There is, of course, the supporting female character, a smart and capable woman who helps fill in the gaps where Langdon’s knowledge leaves off. As was true to the past two books, there is physical and emotional danger, as well as a deranged villain who is at once brilliant, physically superior, and acting in what he believes to be the best interest of the world.

“To live in the world without becoming aware of the meaning of the world is like wandering about in a great library without touching the books.”

There are the standard weird characters, strange occurrences throughout history that maybe aren’t that strange after all, and quite a bit of thought provoking facts as well as unusual similarities that are highlighted between world religions. Dan Brown also talks about the science of Noetics which certainly makes you ask yourself a lot questions. Some parts about that read like Rhonda Byrne’s The Secret. It’s apparent that he’s done extensive research to make this story come together so seamlessly.

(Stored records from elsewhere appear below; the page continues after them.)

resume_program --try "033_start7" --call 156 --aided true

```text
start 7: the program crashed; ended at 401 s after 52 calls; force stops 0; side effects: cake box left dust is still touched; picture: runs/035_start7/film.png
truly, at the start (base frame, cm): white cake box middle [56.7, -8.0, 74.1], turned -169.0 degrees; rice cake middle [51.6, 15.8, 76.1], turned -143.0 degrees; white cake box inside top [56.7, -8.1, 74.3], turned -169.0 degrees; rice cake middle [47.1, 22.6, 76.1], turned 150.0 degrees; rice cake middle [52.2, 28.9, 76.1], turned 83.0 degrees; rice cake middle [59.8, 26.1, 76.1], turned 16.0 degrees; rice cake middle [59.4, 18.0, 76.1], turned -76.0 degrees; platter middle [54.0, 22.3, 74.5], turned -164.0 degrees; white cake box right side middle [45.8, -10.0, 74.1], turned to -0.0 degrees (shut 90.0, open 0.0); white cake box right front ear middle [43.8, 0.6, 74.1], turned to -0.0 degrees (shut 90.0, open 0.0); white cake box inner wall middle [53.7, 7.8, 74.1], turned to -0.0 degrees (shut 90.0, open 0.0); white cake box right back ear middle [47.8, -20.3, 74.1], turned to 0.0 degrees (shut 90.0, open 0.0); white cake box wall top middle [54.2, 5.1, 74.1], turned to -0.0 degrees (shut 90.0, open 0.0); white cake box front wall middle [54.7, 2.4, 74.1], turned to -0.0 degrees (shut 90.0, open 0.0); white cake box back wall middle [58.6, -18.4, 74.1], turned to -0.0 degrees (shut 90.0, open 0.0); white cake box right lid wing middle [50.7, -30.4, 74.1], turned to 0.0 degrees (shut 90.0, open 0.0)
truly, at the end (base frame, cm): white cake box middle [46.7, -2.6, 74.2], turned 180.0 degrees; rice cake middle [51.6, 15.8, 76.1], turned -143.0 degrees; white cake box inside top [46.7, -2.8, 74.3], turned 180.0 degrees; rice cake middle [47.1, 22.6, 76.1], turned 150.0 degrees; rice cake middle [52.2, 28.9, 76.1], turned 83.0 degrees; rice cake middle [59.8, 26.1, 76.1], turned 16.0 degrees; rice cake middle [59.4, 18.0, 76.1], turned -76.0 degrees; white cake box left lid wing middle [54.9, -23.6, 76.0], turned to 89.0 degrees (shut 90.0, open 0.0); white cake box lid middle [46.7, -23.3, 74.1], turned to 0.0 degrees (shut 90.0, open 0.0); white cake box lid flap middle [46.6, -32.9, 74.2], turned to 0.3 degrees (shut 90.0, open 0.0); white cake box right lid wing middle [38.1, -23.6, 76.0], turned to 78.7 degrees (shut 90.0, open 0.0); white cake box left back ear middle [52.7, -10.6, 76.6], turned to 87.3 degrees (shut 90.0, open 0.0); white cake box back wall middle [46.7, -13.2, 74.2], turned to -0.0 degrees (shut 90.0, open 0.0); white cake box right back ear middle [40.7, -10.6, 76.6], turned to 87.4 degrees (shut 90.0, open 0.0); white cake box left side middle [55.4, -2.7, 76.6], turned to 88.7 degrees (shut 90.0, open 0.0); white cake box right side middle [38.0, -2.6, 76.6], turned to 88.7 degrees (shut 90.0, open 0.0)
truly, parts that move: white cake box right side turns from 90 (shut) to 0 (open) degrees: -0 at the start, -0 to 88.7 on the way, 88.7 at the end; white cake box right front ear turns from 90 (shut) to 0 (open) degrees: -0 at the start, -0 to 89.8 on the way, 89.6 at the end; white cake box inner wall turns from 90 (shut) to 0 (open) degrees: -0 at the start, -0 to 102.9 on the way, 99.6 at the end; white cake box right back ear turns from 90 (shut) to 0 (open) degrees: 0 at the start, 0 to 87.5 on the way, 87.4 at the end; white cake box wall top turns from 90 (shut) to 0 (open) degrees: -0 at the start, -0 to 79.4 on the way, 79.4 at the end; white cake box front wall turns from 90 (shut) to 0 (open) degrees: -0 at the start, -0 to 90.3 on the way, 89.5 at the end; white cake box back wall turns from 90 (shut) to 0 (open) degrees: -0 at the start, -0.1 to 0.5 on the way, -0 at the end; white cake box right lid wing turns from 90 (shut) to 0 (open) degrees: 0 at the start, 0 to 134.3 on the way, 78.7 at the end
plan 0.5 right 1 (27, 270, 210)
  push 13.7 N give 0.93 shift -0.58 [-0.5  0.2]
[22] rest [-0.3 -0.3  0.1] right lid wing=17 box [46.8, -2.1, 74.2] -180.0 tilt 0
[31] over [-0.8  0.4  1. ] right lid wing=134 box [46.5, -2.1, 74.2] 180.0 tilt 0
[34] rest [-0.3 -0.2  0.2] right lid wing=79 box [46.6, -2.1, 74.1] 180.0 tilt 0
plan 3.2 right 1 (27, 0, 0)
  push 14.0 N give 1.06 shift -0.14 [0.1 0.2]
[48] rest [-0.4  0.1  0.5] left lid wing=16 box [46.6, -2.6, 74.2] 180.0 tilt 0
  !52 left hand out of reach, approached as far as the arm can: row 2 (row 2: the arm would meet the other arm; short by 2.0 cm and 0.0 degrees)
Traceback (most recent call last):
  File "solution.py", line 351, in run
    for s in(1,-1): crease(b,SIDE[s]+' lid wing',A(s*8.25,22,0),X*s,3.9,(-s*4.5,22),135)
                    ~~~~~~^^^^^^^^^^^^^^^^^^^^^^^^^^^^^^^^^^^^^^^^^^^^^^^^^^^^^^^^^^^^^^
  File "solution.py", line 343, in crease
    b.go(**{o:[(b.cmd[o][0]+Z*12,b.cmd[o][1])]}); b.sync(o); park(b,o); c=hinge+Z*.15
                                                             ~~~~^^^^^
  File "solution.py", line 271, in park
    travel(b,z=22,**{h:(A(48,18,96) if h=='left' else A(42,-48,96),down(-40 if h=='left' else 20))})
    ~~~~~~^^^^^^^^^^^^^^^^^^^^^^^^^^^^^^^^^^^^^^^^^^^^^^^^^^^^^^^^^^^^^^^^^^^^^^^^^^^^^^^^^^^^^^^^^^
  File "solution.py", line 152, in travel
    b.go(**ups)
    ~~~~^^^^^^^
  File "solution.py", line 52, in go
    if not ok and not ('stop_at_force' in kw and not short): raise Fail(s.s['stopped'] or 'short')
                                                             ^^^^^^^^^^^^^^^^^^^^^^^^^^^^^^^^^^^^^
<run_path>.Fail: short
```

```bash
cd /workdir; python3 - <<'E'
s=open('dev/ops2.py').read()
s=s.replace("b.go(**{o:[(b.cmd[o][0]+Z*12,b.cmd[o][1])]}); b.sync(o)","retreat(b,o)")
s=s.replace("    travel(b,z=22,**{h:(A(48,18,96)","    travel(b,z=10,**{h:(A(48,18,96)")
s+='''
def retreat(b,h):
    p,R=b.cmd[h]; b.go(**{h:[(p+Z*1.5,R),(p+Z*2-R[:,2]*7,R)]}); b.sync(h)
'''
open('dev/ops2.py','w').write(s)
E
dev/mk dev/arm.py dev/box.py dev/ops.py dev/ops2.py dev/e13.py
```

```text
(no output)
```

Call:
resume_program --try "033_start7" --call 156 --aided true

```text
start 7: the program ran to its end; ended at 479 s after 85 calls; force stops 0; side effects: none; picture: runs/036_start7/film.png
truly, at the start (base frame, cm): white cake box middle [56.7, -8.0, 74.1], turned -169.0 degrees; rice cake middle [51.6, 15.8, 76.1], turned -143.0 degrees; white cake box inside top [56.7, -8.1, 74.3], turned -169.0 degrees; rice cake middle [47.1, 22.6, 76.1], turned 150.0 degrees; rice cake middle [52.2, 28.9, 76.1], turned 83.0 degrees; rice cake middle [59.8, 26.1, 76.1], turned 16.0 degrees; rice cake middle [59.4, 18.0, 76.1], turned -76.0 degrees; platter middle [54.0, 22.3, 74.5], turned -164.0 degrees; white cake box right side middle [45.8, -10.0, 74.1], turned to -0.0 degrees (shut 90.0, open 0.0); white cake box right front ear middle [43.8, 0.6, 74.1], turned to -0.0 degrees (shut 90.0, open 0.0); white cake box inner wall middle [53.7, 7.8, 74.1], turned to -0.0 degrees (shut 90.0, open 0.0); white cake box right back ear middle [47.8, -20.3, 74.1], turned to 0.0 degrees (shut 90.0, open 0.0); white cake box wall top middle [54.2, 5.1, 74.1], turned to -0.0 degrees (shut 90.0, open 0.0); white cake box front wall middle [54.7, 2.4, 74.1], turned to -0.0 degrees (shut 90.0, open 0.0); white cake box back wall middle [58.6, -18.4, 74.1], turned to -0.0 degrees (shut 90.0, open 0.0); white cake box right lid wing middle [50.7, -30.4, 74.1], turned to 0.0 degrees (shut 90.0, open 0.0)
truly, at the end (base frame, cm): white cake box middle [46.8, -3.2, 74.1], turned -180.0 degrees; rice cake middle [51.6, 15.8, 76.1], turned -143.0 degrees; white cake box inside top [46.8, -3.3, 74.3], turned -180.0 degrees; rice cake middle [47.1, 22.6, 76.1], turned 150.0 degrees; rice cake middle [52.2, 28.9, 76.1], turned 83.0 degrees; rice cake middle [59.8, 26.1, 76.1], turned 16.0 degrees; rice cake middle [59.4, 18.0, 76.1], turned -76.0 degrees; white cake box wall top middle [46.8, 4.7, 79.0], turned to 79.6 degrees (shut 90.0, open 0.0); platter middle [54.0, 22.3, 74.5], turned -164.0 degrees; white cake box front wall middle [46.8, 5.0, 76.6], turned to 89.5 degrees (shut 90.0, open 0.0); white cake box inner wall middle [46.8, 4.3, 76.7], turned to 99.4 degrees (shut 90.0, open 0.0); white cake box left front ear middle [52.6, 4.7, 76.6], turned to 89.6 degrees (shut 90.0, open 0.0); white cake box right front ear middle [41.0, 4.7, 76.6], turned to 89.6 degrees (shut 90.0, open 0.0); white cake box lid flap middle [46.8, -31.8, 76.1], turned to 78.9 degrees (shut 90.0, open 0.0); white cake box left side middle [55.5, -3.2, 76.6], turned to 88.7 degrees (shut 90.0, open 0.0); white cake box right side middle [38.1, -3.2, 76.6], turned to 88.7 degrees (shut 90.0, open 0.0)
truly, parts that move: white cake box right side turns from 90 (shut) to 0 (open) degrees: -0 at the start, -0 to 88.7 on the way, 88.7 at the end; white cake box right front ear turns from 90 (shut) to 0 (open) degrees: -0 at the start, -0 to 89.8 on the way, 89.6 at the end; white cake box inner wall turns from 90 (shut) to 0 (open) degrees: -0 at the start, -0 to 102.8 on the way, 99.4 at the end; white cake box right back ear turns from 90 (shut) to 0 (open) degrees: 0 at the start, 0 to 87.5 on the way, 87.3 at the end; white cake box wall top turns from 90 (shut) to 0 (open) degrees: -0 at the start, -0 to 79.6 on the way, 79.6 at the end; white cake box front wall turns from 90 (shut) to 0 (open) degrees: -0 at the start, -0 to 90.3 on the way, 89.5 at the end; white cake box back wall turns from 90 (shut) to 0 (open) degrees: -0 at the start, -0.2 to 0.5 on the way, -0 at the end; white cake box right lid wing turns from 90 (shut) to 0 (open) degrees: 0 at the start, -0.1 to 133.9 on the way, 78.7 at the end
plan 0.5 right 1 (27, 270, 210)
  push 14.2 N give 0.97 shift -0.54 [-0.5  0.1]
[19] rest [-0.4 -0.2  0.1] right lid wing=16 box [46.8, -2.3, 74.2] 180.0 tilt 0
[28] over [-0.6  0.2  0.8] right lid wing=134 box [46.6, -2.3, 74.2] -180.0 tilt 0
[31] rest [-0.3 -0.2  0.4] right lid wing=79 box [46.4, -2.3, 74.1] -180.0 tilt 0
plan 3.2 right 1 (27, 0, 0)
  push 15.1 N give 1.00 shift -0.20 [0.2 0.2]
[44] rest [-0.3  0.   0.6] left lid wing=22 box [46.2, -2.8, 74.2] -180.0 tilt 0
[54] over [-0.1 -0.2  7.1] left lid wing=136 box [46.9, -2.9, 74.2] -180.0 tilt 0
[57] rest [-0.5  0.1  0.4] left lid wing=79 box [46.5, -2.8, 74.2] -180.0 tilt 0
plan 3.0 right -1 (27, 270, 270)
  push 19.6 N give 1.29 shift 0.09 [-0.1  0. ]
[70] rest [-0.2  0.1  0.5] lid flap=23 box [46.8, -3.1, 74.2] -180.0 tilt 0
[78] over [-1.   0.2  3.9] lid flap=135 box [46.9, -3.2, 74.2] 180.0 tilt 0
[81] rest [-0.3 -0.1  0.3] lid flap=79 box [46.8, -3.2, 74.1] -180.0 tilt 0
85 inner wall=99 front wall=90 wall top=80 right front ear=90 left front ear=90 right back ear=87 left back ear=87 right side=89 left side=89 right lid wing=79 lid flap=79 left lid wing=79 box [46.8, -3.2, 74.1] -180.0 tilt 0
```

In The Lost Symbol, you get a lot of information about the Masons and Brown debunks a lot of misconceptions about them too. There are some very creepy and disturbing scenes throughout story all vividly told. He does leave many questions (not about the story but about history) unanswered and just something for the reader to consider or at least send some tingles down your spine.